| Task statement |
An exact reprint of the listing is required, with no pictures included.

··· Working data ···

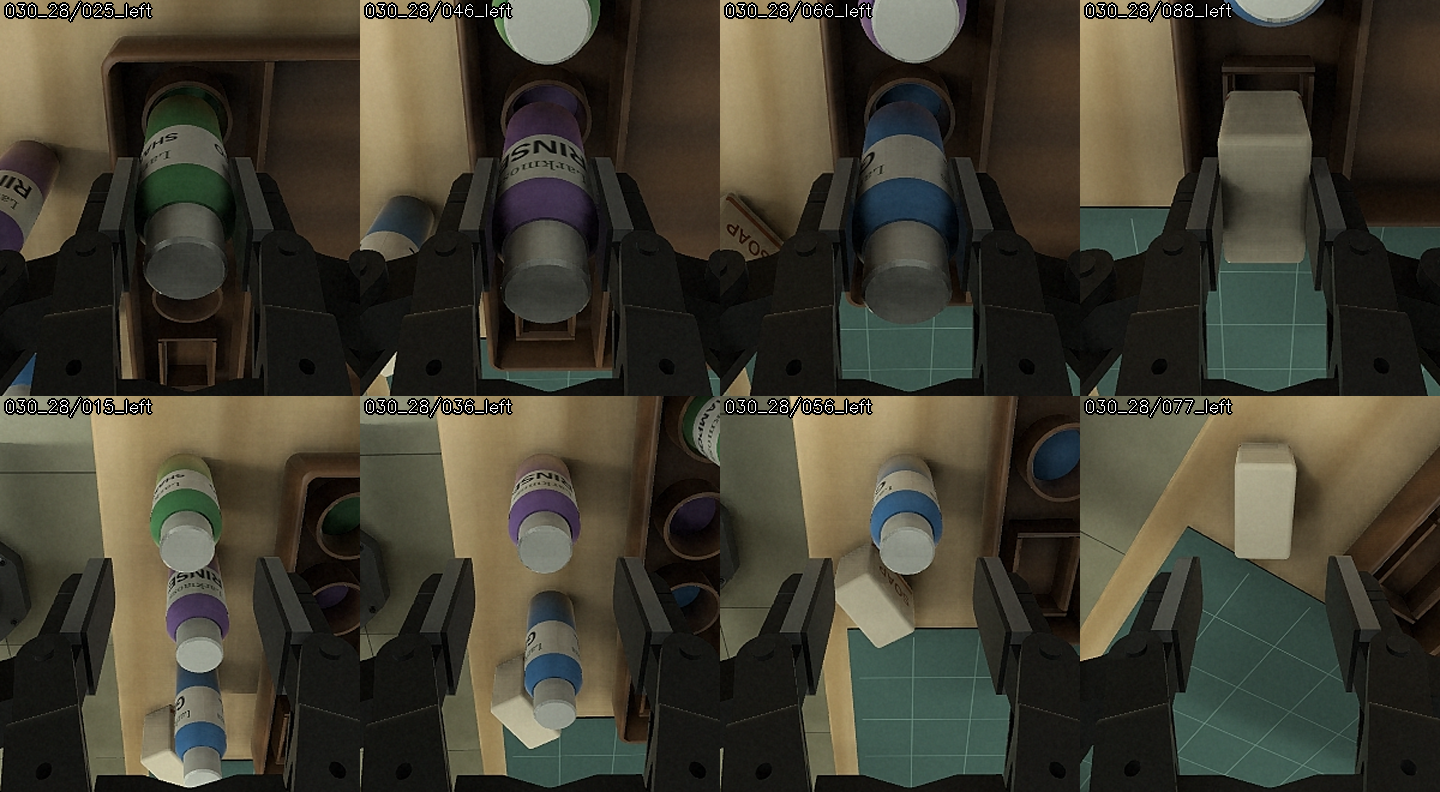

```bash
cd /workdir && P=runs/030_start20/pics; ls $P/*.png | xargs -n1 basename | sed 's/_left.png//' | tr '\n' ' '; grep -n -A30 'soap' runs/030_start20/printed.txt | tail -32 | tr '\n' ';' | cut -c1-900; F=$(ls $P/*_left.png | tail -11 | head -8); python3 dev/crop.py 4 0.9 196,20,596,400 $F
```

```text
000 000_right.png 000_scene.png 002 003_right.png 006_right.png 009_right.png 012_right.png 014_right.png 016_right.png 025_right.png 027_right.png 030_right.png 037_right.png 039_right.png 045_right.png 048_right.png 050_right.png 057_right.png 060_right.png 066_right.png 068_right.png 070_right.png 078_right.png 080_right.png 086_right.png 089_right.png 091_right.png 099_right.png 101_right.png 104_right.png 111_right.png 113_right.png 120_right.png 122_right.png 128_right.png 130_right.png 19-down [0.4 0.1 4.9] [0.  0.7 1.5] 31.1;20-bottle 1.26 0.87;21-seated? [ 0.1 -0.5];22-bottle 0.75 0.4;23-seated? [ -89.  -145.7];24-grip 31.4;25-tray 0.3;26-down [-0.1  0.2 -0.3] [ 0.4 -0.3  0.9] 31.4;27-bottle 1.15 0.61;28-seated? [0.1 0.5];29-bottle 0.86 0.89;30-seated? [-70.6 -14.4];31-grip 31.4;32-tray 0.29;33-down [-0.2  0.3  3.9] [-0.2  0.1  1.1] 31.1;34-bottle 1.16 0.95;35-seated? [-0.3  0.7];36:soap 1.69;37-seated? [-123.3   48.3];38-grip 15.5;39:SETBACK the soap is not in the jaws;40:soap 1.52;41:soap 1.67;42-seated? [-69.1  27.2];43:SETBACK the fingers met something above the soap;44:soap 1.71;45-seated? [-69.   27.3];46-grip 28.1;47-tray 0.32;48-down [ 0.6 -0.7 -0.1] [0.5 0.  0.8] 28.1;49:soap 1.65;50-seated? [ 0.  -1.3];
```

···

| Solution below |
```bash
cd /workdir && P=runs/030_start20/pics; ls $P/*.png | xargs -n1 basename | sed 's/_left.png//' | tr '\n' ' '; grep -n -A30 'soap' runs/030_start20/printed.txt | tail -32 | tr '\n' ';' | cut -c1-900; F=$(ls $P/*_left.png | tail -11 | head -8); python3 dev/crop.py 4 0.9 196,20,596,400 $F
```

```text
000 000_right.png 000_scene.png 002 003_right.png 006_right.png 009_right.png 012_right.png 014_right.png 016_right.png 025_right.png 027_right.png 030_right.png 037_right.png 039_right.png 045_right.png 048_right.png 050_right.png 057_right.png 060_right.png 066_right.png 068_right.png 070_right.png 078_right.png 080_right.png 086_right.png 089_right.png 091_right.png 099_right.png 101_right.png 104_right.png 111_right.png 113_right.png 120_right.png 122_right.png 128_right.png 130_right.png 19-down [0.4 0.1 4.9] [0.  0.7 1.5] 31.1;20-bottle 1.26 0.87;21-seated? [ 0.1 -0.5];22-bottle 0.75 0.4;23-seated? [ -89.  -145.7];24-grip 31.4;25-tray 0.3;26-down [-0.1  0.2 -0.3] [ 0.4 -0.3  0.9] 31.4;27-bottle 1.15 0.61;28-seated? [0.1 0.5];29-bottle 0.86 0.89;30-seated? [-70.6 -14.4];31-grip 31.4;32-tray 0.29;33-down [-0.2  0.3  3.9] [-0.2  0.1  1.1] 31.1;34-bottle 1.16 0.95;35-seated? [-0.3  0.7];36:soap 1.69;37-seated? [-123.3   48.3];38-grip 15.5;39:SETBACK the soap is not in the jaws;40:soap 1.52;41:soap 1.67;42-seated? [-69.1  27.2];43:SETBACK the fingers met something above the soap;44:soap 1.71;45-seated? [-69.   27.3];46-grip 28.1;47-tray 0.32;48-down [ 0.6 -0.7 -0.1] [0.5 0.  0.8] 28.1;49:soap 1.65;50-seated? [ 0.  -1.3];
```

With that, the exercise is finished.